In the present study, as both groups received TCZ, we aimed to determine the parameters that could predict mortality following TCZ treatment. Non-survivor group had statistically significantly more severe disease with higher CALL and GRAM scores than the survivor group. CALL and GRAM scores are 2 validated scoring systems to determine COVID-19 severity. CALL score is easy-to-use and is convenient for outpatient management.[6,24] GRAM score aims a comprehensive evaluation with clinical, biochemical, and radiologic characteristics of patients with COVID-19.[7] Ucan et al[24] demonstrated that although GRAM score independently predicts mortality without age and comorbidity, CALL score is better in the prediction of disease’s progression. An important contribution of the study is that, to the best of our knowledge, it is the first study that compares GRAM and CALL scores of both groups after TCZ administration and shows that these scores are associated with the risk of mortality.

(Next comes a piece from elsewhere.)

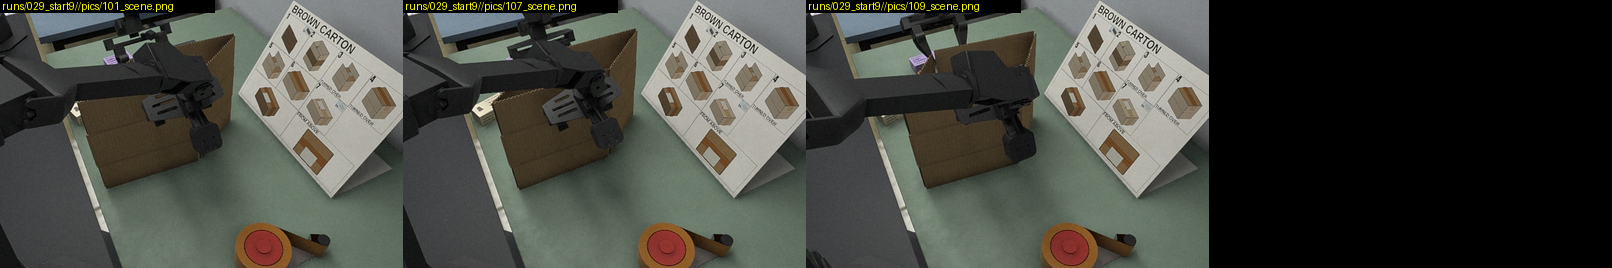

Limitations of this study have to be taken into account. First, the study population had a limited size, but as this is an expensive treatment with relatively specific indications, it is used in a small proportion of patients only. Second, the data were collected in the first 3 months of the pandemic in Turkey. There was remarkable data loss based on the retrospective design as parameters had been noted previously and there were missed values. Third, concomitant treatments such as hydroxychloroquine and favipiravir may have affected the treatment outcomes. However, it is now established that hydroxychloroquine is ineffective for COVID-19 treatment and there is no clear evidence that favipiravir improves clinical outcomes.[25] Despite these limitations, this study underlines predictive factors for prognosis after TCZ treatment. Future studies may therefore consider including patient groups that are more likely to benefit from anti-cytokine treatment.

Conclusion

Effective treatment options of COVID-19 are the most attractive topic for the medical research area. Tocilizumab has become prominent as its pharmacokinetic was found to be related to COVID-19 cytokine storm; controversial results were found. A wide range of the TCZ study outcomes suggested that the response might be related to the clinical and biochemical profile of the patient. This study showed that patients with higher leukocyte count, older age, higher CALL and GRAM scores, and need for IMV are less likely to benefit from TCZ treatment. Since “the most effective treatment in the shortest time” is one of the vital aims in the treatment, this study might give a perspective for foreseeing treatment response a prognosis. More studies with larger patient groups are required to foresee patients’ response to TCZ treatment.